PrintOatmeal Chocolate Chip Cookies
- Total Time: 22 minutes
- Yield: 24 1x
- Diet: Vegan
Description
These Oatmeal Chocolate Chip Cookies are the softest, chewiest oatmeal cookies, and they’re perfect as a base for add-ins like nuts, raisins, or dried cranberries!
Ingredients
- 2 cups gluten-free rolled oats ( not quick oats)
- 2 cups almond flour
- 16 Medjool pitted dates, roughly chopped
- ½ cup coconut oil, melted
- ¼ cup maple syrup
- 1 tsp baking powder
- 2 tbsp water or non-dairy milk
- ½ cup vegan dark chocolate chips, plus some extra chocolate chips to place on top of the cookie before baking them. The extra chocolate chips are optional.
Instructions
- Preheat oven to 350F. Line a large baking sheet with parchment paper
- To prepare the cookies, combine all the ingredients (except chocolate chips) in the food processor.
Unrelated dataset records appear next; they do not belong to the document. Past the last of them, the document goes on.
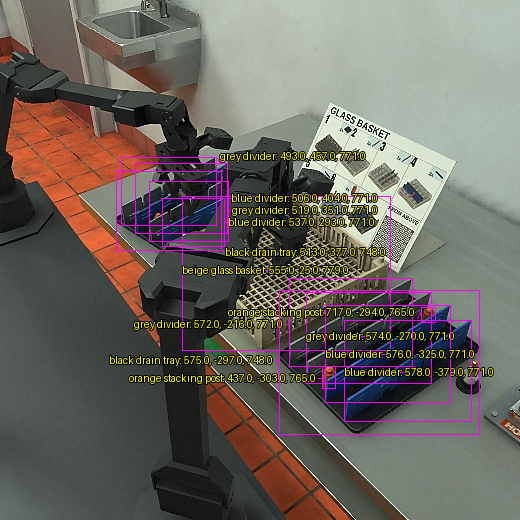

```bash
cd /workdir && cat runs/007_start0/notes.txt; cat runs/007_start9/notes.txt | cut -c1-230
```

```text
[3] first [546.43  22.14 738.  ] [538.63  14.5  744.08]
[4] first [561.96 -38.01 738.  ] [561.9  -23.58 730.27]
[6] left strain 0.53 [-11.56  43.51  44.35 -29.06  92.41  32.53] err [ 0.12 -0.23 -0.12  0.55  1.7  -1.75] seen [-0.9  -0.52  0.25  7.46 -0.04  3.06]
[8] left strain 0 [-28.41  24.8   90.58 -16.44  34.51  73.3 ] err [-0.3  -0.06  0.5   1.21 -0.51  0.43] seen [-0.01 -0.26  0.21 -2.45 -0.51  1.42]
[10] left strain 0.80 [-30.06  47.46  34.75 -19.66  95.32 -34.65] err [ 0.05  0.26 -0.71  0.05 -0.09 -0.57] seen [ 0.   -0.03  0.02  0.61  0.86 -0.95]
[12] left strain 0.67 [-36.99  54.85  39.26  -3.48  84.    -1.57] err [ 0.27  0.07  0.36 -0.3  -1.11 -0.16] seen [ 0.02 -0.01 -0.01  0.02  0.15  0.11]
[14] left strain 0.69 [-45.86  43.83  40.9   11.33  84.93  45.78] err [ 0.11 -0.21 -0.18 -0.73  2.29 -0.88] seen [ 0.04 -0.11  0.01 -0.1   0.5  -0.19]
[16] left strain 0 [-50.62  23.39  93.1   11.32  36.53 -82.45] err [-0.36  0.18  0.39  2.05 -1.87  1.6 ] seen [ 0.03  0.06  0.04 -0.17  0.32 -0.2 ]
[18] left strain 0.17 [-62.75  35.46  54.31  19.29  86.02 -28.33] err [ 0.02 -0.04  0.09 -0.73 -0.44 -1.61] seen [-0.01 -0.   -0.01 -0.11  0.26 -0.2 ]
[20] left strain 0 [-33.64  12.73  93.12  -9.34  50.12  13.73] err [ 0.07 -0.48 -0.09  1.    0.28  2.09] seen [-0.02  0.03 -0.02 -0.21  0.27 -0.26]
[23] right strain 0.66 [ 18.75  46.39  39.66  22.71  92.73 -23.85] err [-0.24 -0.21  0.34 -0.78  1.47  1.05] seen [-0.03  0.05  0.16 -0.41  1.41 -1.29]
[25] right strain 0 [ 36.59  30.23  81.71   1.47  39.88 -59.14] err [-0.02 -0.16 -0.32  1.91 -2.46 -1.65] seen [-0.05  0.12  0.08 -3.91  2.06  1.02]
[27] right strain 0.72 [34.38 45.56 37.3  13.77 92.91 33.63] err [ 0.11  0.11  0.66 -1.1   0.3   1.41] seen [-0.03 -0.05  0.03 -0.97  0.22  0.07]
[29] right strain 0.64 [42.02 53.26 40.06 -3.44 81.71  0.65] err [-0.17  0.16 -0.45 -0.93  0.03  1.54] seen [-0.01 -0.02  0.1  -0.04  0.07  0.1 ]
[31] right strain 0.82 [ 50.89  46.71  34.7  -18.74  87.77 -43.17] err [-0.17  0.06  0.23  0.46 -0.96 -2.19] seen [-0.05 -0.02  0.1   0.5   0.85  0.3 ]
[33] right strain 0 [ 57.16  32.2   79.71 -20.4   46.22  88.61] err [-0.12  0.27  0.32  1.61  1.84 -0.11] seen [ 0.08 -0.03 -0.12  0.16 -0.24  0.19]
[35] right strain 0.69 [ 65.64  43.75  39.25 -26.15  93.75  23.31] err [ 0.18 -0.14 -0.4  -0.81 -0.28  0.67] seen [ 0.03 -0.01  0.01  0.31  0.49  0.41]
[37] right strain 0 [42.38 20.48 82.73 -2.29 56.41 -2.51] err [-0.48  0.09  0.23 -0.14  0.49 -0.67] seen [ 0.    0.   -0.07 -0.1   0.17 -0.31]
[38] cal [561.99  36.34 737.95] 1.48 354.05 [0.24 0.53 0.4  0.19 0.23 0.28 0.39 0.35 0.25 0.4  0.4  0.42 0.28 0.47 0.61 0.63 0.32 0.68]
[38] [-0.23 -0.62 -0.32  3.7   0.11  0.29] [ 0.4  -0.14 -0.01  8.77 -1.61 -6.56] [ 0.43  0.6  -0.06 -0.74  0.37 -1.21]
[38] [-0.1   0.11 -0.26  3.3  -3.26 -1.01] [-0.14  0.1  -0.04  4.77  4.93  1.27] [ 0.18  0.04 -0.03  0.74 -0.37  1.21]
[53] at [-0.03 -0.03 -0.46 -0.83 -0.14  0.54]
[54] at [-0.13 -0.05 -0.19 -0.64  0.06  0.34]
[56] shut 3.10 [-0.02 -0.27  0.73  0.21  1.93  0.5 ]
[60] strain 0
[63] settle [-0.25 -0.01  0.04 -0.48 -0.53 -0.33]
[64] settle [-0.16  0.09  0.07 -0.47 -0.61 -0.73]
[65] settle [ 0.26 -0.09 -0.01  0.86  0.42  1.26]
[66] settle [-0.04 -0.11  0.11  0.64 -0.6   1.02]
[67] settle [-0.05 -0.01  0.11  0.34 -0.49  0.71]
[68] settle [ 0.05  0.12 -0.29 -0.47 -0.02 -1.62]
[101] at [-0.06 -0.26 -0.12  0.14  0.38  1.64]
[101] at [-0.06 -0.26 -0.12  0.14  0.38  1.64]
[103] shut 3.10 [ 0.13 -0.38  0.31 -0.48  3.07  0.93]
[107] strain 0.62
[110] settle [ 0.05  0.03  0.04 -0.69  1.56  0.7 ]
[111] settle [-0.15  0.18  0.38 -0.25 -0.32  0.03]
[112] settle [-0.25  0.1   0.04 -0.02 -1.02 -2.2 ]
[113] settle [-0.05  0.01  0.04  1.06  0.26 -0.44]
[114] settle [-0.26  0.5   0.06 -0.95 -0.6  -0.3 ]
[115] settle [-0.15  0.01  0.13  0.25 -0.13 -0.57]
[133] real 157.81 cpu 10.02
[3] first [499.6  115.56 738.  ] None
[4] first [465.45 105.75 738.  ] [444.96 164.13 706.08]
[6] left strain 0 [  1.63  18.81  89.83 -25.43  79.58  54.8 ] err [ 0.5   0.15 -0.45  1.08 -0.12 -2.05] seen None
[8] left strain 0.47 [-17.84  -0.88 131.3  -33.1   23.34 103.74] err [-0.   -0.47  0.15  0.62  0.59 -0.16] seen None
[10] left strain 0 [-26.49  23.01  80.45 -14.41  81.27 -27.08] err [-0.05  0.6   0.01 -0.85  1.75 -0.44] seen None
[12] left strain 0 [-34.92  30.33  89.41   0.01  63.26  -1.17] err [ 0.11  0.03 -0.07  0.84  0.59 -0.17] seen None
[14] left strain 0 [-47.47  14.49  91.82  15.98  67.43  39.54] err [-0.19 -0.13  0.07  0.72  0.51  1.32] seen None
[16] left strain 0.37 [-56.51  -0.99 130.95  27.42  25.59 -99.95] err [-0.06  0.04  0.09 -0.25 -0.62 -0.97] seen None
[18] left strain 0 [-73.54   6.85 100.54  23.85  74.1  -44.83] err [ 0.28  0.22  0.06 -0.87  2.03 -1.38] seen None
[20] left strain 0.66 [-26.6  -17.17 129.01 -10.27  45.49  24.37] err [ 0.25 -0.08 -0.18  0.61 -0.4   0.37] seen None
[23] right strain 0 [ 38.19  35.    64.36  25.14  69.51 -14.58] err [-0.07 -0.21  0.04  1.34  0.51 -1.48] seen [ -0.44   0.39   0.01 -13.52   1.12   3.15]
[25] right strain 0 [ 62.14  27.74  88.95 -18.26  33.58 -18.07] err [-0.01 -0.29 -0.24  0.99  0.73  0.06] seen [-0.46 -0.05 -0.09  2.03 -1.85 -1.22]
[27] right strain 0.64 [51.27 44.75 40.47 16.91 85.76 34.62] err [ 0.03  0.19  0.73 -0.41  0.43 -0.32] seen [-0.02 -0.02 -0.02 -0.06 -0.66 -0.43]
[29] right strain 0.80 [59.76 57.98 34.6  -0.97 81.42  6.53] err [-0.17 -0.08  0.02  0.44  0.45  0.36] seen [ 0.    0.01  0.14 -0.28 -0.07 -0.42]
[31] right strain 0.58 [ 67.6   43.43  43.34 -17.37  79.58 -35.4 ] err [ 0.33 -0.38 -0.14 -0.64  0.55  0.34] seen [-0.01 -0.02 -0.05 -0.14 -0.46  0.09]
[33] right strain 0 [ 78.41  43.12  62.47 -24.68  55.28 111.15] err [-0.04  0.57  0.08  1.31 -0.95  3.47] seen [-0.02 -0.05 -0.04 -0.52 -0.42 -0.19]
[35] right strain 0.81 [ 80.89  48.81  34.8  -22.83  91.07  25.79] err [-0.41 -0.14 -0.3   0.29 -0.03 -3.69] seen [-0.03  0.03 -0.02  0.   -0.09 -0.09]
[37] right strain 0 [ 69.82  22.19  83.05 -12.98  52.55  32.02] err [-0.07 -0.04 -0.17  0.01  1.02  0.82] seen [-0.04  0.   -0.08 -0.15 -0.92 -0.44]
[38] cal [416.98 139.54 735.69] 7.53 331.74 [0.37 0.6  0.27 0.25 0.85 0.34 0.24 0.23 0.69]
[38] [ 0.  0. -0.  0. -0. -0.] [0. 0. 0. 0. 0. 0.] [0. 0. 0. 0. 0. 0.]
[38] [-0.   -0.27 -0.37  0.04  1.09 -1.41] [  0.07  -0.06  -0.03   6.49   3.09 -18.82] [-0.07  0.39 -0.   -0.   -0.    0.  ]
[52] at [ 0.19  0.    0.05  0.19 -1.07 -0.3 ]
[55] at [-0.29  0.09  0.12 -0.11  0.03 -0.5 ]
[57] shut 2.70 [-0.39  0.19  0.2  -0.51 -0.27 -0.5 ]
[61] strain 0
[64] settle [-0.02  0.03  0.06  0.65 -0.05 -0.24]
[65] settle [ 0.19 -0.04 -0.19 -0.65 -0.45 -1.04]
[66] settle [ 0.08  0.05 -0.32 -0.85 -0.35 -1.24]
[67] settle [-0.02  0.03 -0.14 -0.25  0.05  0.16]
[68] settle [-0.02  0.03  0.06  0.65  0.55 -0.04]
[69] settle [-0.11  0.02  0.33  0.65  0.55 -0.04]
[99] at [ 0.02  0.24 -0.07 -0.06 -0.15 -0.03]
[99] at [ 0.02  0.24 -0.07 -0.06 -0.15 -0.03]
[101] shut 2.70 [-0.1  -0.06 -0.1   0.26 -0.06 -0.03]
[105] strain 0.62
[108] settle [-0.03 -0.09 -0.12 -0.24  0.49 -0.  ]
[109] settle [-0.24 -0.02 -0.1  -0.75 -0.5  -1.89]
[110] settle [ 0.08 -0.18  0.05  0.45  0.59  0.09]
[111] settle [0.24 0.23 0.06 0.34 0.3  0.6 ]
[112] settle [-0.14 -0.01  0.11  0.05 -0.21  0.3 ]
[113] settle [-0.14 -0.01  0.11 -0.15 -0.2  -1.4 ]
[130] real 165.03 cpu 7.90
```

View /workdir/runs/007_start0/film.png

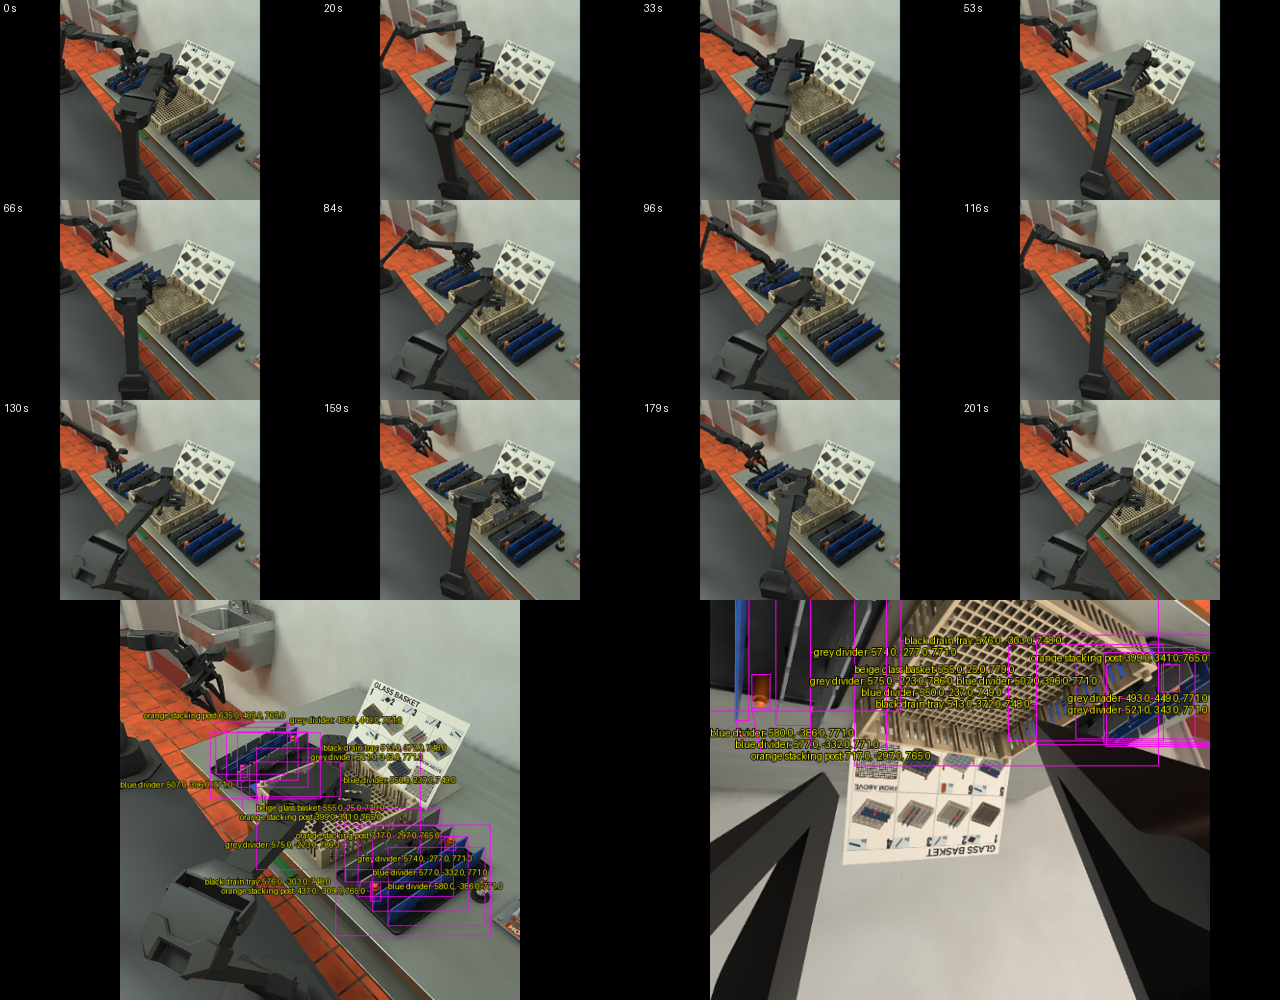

Pulse several times until all the ingredients come together (if the cookie dough mix seems too dry, add another tablespoon of water or almond milk). Add chocolate chips and pulse a few more times just until they start to break up a little bit.
- Form approximately 18 cookie dough balls (1 ½ tablespoons each). Use a small ice cream scoop to make them all the same size. Place them on the lined baking sheet, about 2 inches apart from each other. Flatten each cookie slightly with the heel of your hand.
- For prettier cookies place a few chocolate chips on top of each cookie, by slightly pushing them into the dough.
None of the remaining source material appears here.